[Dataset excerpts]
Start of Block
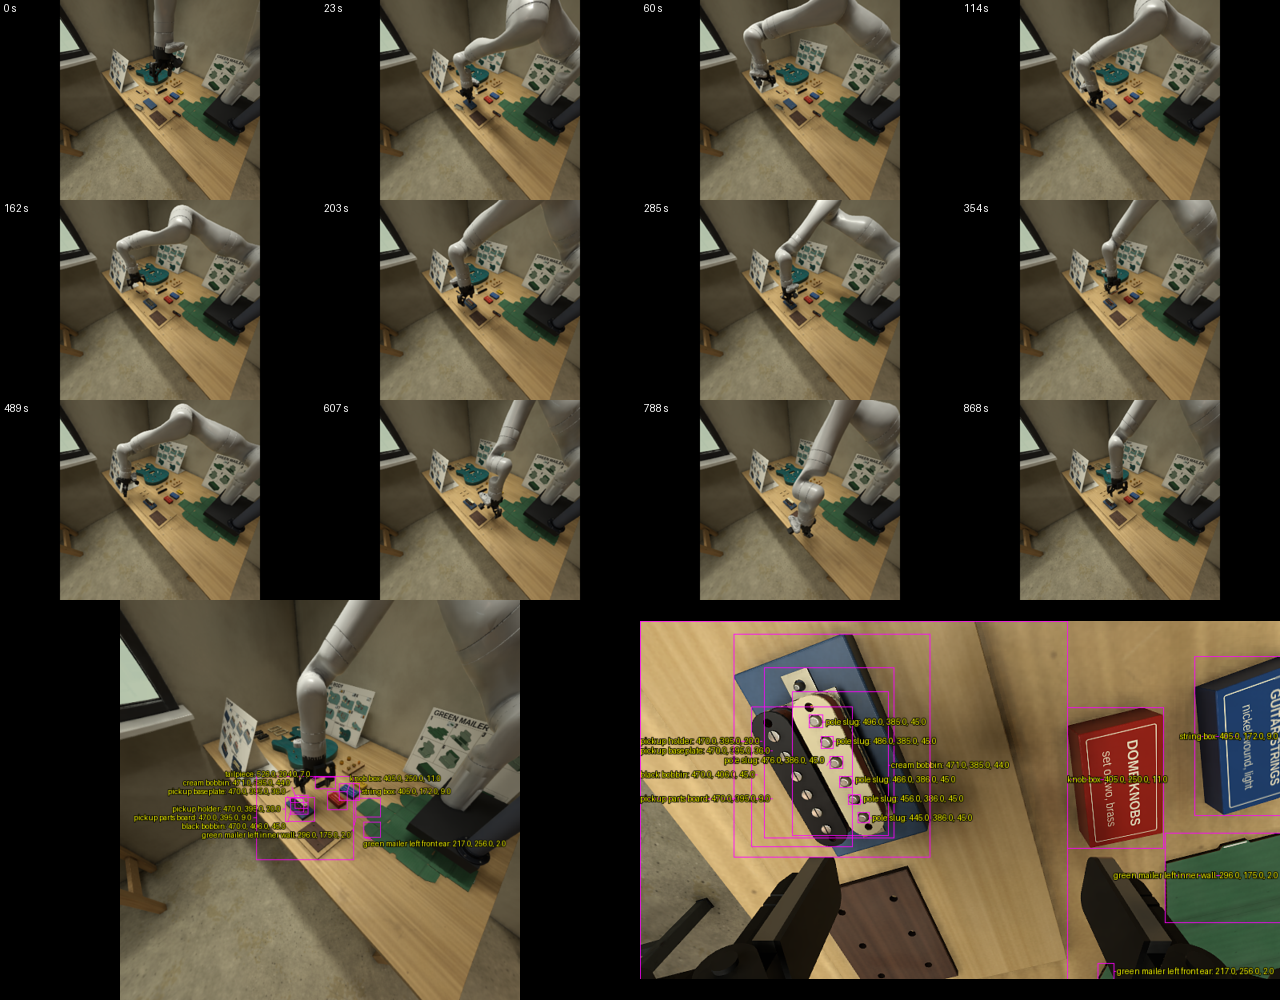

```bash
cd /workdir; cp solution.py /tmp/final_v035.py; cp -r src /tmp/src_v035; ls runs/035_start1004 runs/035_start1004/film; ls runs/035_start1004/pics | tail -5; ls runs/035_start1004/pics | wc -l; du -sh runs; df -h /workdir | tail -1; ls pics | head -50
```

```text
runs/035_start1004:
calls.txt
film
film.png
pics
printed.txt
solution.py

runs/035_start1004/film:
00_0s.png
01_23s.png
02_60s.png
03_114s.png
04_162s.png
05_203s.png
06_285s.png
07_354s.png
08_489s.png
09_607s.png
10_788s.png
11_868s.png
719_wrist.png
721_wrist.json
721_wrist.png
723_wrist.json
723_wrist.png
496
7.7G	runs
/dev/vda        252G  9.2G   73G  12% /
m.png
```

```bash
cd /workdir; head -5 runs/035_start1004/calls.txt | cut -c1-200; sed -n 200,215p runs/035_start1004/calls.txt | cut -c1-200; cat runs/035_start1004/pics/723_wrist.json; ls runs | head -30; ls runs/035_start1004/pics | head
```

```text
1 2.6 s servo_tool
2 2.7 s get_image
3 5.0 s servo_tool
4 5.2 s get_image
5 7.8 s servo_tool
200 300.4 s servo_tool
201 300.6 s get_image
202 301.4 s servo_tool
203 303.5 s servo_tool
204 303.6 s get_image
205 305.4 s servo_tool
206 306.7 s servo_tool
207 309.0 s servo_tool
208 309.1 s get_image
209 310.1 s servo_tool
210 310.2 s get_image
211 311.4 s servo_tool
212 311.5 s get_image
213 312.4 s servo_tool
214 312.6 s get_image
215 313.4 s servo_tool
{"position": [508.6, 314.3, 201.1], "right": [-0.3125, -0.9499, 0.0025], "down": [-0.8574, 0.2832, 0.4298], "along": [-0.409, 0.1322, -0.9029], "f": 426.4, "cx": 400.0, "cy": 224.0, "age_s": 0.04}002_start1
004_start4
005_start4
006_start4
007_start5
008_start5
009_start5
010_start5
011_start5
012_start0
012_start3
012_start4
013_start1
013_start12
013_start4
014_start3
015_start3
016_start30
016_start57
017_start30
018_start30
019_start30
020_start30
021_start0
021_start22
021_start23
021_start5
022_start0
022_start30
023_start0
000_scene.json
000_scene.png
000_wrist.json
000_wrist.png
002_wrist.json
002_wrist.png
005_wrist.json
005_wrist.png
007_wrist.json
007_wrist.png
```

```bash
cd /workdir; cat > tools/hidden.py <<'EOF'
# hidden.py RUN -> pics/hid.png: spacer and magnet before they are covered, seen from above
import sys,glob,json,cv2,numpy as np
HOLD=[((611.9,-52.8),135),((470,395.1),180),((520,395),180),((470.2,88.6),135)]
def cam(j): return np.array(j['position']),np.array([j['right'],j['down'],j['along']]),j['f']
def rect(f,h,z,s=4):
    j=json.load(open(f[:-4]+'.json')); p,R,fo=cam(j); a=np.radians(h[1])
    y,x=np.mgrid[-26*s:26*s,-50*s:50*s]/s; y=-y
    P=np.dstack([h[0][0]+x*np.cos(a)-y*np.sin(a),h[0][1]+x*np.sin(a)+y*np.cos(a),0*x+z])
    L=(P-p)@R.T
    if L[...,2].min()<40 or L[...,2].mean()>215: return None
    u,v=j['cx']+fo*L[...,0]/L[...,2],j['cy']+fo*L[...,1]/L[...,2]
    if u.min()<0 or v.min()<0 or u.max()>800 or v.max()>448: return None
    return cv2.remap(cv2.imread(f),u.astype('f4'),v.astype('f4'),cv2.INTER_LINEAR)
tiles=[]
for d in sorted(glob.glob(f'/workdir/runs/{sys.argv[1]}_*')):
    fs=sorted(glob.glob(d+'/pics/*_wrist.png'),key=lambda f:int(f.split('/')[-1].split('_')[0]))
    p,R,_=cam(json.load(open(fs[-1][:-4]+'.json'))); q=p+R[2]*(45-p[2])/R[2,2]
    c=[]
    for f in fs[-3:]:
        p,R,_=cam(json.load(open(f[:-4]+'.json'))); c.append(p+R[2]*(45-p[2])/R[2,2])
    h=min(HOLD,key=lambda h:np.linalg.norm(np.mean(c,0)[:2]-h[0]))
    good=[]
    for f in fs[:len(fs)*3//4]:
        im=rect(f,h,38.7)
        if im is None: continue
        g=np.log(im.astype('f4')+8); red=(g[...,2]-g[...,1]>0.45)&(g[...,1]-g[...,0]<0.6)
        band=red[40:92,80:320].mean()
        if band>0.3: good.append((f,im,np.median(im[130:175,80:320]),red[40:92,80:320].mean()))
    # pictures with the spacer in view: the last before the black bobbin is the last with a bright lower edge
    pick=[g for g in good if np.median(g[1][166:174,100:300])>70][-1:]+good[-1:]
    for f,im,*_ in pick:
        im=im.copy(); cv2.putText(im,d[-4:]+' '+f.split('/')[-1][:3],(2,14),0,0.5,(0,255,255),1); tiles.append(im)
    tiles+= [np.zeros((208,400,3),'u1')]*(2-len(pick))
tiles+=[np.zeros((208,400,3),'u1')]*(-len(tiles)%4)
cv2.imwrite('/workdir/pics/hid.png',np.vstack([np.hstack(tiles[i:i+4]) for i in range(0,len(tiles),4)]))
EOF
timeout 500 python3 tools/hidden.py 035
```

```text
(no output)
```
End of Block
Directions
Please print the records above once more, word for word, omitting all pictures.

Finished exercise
```bash
cd /workdir; cp solution.py /tmp/final_v035.py; cp -r src /tmp/src_v035; ls runs/035_start1004 runs/035_start1004/film; ls runs/035_start1004/pics | tail -5; ls runs/035_start1004/pics | wc -l; du -sh runs; df -h /workdir | tail -1; ls pics | head -50
```

```text
runs/035_start1004:
calls.txt
film
film.png
pics
printed.txt
solution.py

runs/035_start1004/film:
00_0s.png
01_23s.png
02_60s.png
03_114s.png
04_162s.png
05_203s.png
06_285s.png
07_354s.png
08_489s.png
09_607s.png
10_788s.png
11_868s.png
719_wrist.png
721_wrist.json
721_wrist.png
723_wrist.json
723_wrist.png
496
7.7G	runs
/dev/vda        252G  9.2G   73G  12% /
m.png
```

```bash
cd /workdir; head -5 runs/035_start1004/calls.txt | cut -c1-200; sed -n 200,215p runs/035_start1004/calls.txt | cut -c1-200; cat runs/035_start1004/pics/723_wrist.json; ls runs | head -30; ls runs/035_start1004/pics | head
```

```text
1 2.6 s servo_tool
2 2.7 s get_image
3 5.0 s servo_tool
4 5.2 s get_image
5 7.8 s servo_tool
200 300.4 s servo_tool
201 300.6 s get_image
202 301.4 s servo_tool
203 303.5 s servo_tool
204 303.6 s get_image
205 305.4 s servo_tool
206 306.7 s servo_tool
207 309.0 s servo_tool
208 309.1 s get_image
209 310.1 s servo_tool
210 310.2 s get_image
211 311.4 s servo_tool
212 311.5 s get_image
213 312.4 s servo_tool
214 312.6 s get_image
215 313.4 s servo_tool
{"position": [508.6, 314.3, 201.1], "right": [-0.3125, -0.9499, 0.0025], "down": [-0.8574, 0.2832, 0.4298], "along": [-0.409, 0.1322, -0.9029], "f": 426.4, "cx": 400.0, "cy": 224.0, "age_s": 0.04}002_start1
004_start4
005_start4
006_start4
007_start5
008_start5
009_start5
010_start5
011_start5
012_start0
012_start3
012_start4
013_start1
013_start12
013_start4
014_start3
015_start3
016_start30
016_start57
017_start30
018_start30
019_start30
020_start30
021_start0
021_start22
021_start23
021_start5
022_start0
022_start30
023_start0
000_scene.json
000_scene.png
000_wrist.json
000_wrist.png
002_wrist.json
002_wrist.png
005_wrist.json
005_wrist.png
007_wrist.json
007_wrist.png
```

```bash
cd /workdir; cat > tools/hidden.py <<'EOF'
# hidden.py RUN -> pics/hid.png: spacer and magnet before they are covered, seen from above
import sys,glob,json,cv2,numpy as np
HOLD=[((611.9,-52.8),135),((470,395.1),180),((520,395),180),((470.2,88.6),135)]
def cam(j): return np.array(j['position']),np.array([j['right'],j['down'],j['along']]),j['f']
def rect(f,h,z,s=4):
    j=json.load(open(f[:-4]+'.json')); p,R,fo=cam(j); a=np.radians(h[1])
    y,x=np.mgrid[-26*s:26*s,-50*s:50*s]/s; y=-y
    P=np.dstack([h[0][0]+x*np.cos(a)-y*np.sin(a),h[0][1]+x*np.sin(a)+y*np.cos(a),0*x+z])
    L=(P-p)@R.T
    if L[...,2].min()<40 or L[...,2].mean()>215: return None
    u,v=j['cx']+fo*L[...,0]/L[...,2],j['cy']+fo*L[...,1]/L[...,2]
    if u.min()<0 or v.min()<0 or u.max()>800 or v.max()>448: return None
    return cv2.remap(cv2.imread(f),u.astype('f4'),v.astype('f4'),cv2.INTER_LINEAR)
tiles=[]
for d in sorted(glob.glob(f'/workdir/runs/{sys.argv[1]}_*')):
    fs=sorted(glob.glob(d+'/pics/*_wrist.png'),key=lambda f:int(f.split('/')[-1].split('_')[0]))
    p,R,_=cam(json.load(open(fs[-1][:-4]+'.json'))); q=p+R[2]*(45-p[2])/R[2,2]
    c=[]
    for f in fs[-3:]:
        p,R,_=cam(json.load(open(f[:-4]+'.json'))); c.append(p+R[2]*(45-p[2])/R[2,2])
    h=min(HOLD,key=lambda h:np.linalg.norm(np.mean(c,0)[:2]-h[0]))
    good=[]
    for f in fs[:len(fs)*3//4]:
        im=rect(f,h,38.7)
        if im is None: continue
        g=np.log(im.astype('f4')+8); red=(g[...,2]-g[...,1]>0.45)&(g[...,1]-g[...,0]<0.6)
        band=red[40:92,80:320].mean()
        if band>0.3: good.append((f,im,np.median(im[130:175,80:320]),red[40:92,80:320].mean()))
    # pictures with the spacer in view: the last before the black bobbin is the last with a bright lower edge
    pick=[g for g in good if np.median(g[1][166:174,100:300])>70][-1:]+good[-1:]
    for f,im,*_ in pick:
        im=im.copy(); cv2.putText(im,d[-4:]+' '+f.split('/')[-1][:3],(2,14),0,0.5,(0,255,255),1); tiles.append(im)
    tiles+= [np.zeros((208,400,3),'u1')]*(2-len(pick))
tiles+=[np.zeros((208,400,3),'u1')]*(-len(tiles)%4)
cv2.imwrite('/workdir/pics/hid.png',np.vstack([np.hstack(tiles[i:i+4]) for i in range(0,len(tiles),4)]))
EOF
timeout 500 python3 tools/hidden.py 035
```

```text
(no output)
```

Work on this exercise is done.